Saham adalah bukti kepemilikan atas sejumlah modal dalam suatu Perseroan (Perseoan Terbatas). Dengan demikian modal adalah tentang sesuatu yang abstrak yang lebih merupakan wujud kewajiban yang harus dipenuhi oleh seorang pendiri atau pemegang saham sebagai suatu bentuk prestasi yang harus dilaksanakan berdasarkan perjanjian pendirian Perseroan, sedangkan saham merefleksikan sesuatu hak yang merupakan benda yang dapat dikuasai dengan

hak milik, yang memiki wujud konkret, yang dapat dilihat dan dikuasai secara fisik oleh setiap pemegang saham dalam suatu Perseroan.

Agar bagian dari modal atau saham dapat diketahui siapa pemiliknya dan berapa jumlahnya, hal ini dicatat dalam daftar buku pemegang saham. Dengan terkumpulnya modal tersebut, maka perusahaan dapat menjalankan aktivitasnya sesuai dengan maksud dan tujuan pendirian perusahaan yang umumya sudah dicantumkan dalam anggaran dasar Perseroan. Bila perusahaan untung, maka pemilik modal (pemegang saham) berhak menikmati keuntungan yang lebih dikenal dengan sebutan deviden. Besarnya deviden akan ditentukan dalam RUPS.

Oleh karena itu, tidaklah mengherankan jika para pelaku bisnis mempunyai suatu harapan badan usaha yang sedang dan akan dibangunnya kelak menjadi suatu badan usaha yang dapat diandalkan dalam berbisnis.

2. Pengalihan Hak Atas Saham

Saham merupakan modal Perseroan yang paling utama saat Perseroan didirikan. Sebagaimana dalam Pasal 31 ayat (1) UU PT45

45

UU PT Nomor 40 Tahun 2007, Op.Cit, Pasal 31 (1)

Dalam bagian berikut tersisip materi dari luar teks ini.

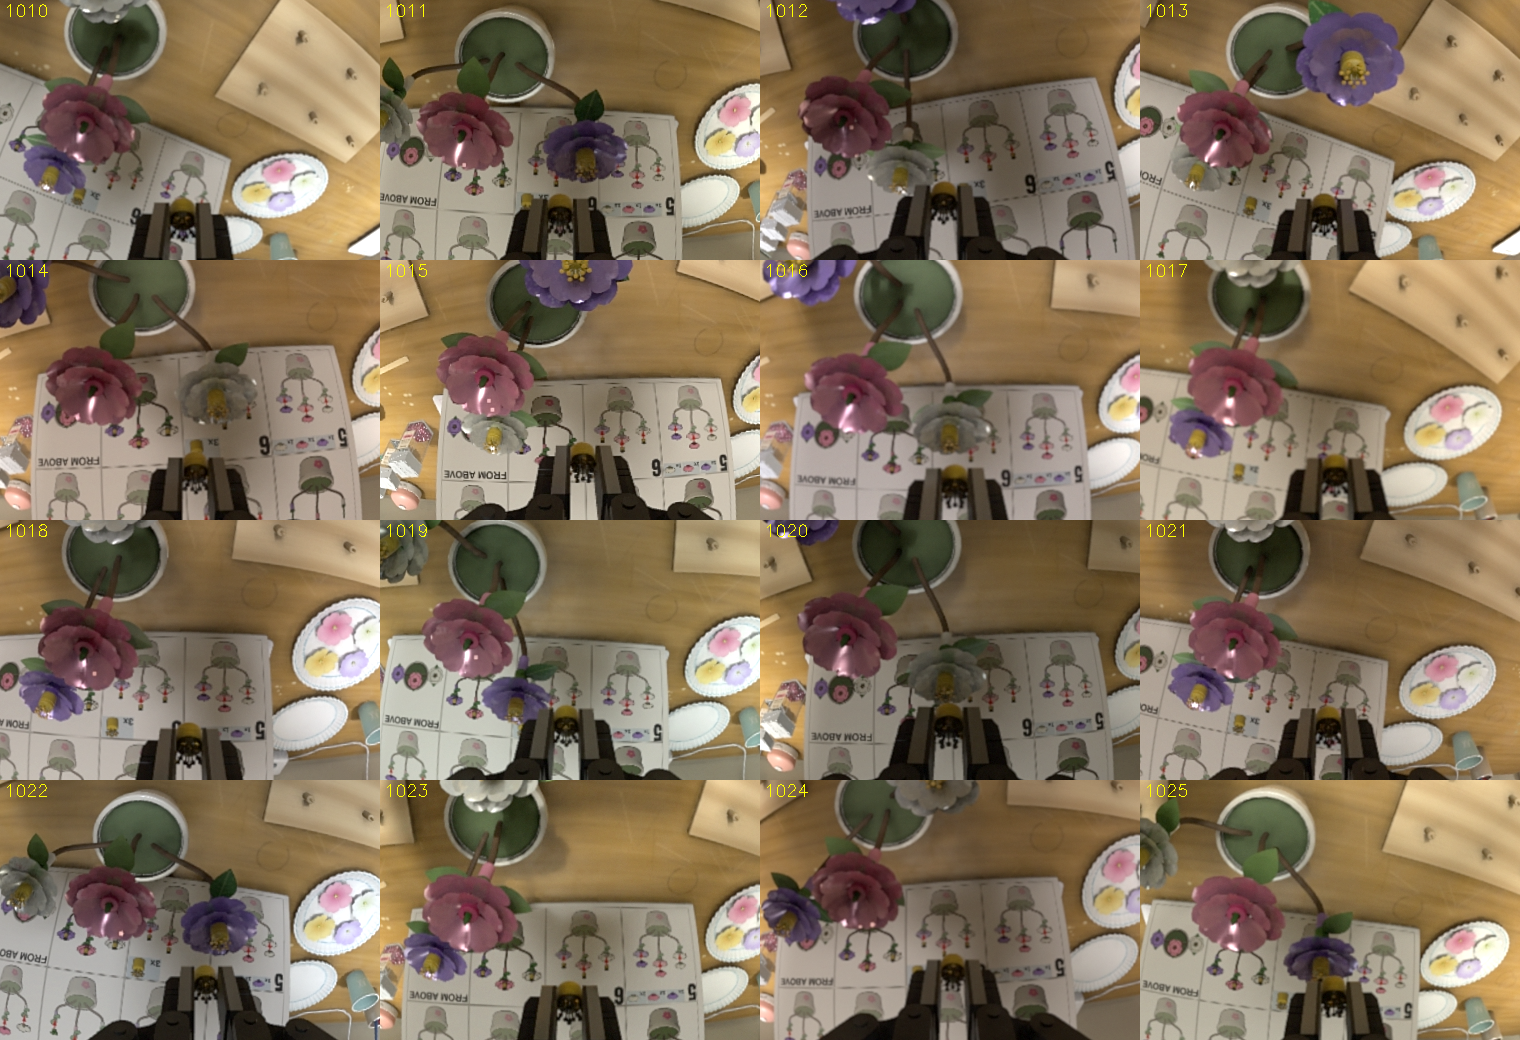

, modal Perseroan terdiri atas nilai nominal mata uang Indonesia. Ketentuan UU PT menutup kemungkinan pengeluaran saham tanpa nilai nominal, namun tidak menutup kemungkinan saham-saham yang dikeluarkan tanpa nilai nominal sesuai ketentuan yang berlaku di bidang pasar modal sesuai dengan Pasal 49 UU PT. Nilai nominal yang paling kecil dari suatu saham ini menunjukkan asas individualiteit dalam hukum

kebendaan. Dengan asas tersebut dimaksudkan bahwa seseorang dapat memiliki suatu benda, ketika benda tersebut adalah suatu yang telah ditentukan. Penetapan nilai nominal terkecil dari suatu saham tersebut adalah benda yang menurut hukum dapat ditentukan terpisah. Jadi, setiap lembar saham dengan nilai nominal terkecil dapat dijual, dapat dialihkan, dan dapat dibebankan. Hal ini juga berhubungan dengan asas totaliteit dalam hukum kebendaan. Dengan berlakunya asas ini dapat diketahui bahwa kepemilikan oleh individu atas suatu saham, dengan nilai nominal terkecil, berarti kepemilikan menyeluruh atas setiap bagian dari saham tersebut dengan pengertian bahwa seseorang tidaj mungkin dapat menjual hanya sebagian dari saham tersebut (yang telah ditentukan niali nominal terkecilnya).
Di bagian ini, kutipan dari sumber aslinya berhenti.